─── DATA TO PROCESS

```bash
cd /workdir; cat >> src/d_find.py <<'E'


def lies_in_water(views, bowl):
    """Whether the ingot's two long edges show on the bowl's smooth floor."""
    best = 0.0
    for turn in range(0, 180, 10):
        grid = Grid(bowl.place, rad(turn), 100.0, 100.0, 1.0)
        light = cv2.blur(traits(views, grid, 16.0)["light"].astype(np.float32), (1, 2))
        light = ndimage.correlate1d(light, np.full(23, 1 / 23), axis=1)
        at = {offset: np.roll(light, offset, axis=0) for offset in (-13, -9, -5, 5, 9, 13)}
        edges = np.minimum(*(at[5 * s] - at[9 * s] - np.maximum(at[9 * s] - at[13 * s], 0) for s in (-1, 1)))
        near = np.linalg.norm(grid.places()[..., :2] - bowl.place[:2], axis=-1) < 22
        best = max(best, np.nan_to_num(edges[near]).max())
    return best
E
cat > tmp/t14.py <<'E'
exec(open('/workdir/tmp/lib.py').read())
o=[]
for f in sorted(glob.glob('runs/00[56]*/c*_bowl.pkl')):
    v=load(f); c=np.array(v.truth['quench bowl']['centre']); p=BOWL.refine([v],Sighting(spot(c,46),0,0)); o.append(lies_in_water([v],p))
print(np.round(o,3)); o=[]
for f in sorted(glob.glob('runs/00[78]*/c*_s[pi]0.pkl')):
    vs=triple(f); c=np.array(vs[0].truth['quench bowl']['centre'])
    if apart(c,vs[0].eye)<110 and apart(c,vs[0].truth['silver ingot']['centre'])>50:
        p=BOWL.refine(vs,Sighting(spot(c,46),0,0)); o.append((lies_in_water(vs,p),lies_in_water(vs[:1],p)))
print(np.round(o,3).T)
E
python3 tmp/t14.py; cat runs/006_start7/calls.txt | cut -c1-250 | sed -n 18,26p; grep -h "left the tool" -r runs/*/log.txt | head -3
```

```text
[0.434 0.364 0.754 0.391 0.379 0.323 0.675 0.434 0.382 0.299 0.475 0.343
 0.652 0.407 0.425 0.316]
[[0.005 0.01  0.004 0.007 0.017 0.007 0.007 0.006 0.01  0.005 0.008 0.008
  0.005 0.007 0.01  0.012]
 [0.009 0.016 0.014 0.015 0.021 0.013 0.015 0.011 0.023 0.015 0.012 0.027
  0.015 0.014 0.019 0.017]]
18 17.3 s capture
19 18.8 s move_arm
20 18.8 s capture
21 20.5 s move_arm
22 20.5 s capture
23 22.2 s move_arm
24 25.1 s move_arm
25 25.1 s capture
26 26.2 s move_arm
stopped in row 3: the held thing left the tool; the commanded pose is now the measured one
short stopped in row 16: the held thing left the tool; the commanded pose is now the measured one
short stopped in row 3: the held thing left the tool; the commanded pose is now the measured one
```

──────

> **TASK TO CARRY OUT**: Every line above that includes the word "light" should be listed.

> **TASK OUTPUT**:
        light = cv2.blur(traits(views, grid, 16.0)["light"].astype(np.float32), (1, 2))
        light = ndimage.correlate1d(light, np.full(23, 1 / 23), axis=1)
        at = {offset: np.roll(light, offset, axis=0) for offset in (-13, -9, -5, 5, 9, 13)}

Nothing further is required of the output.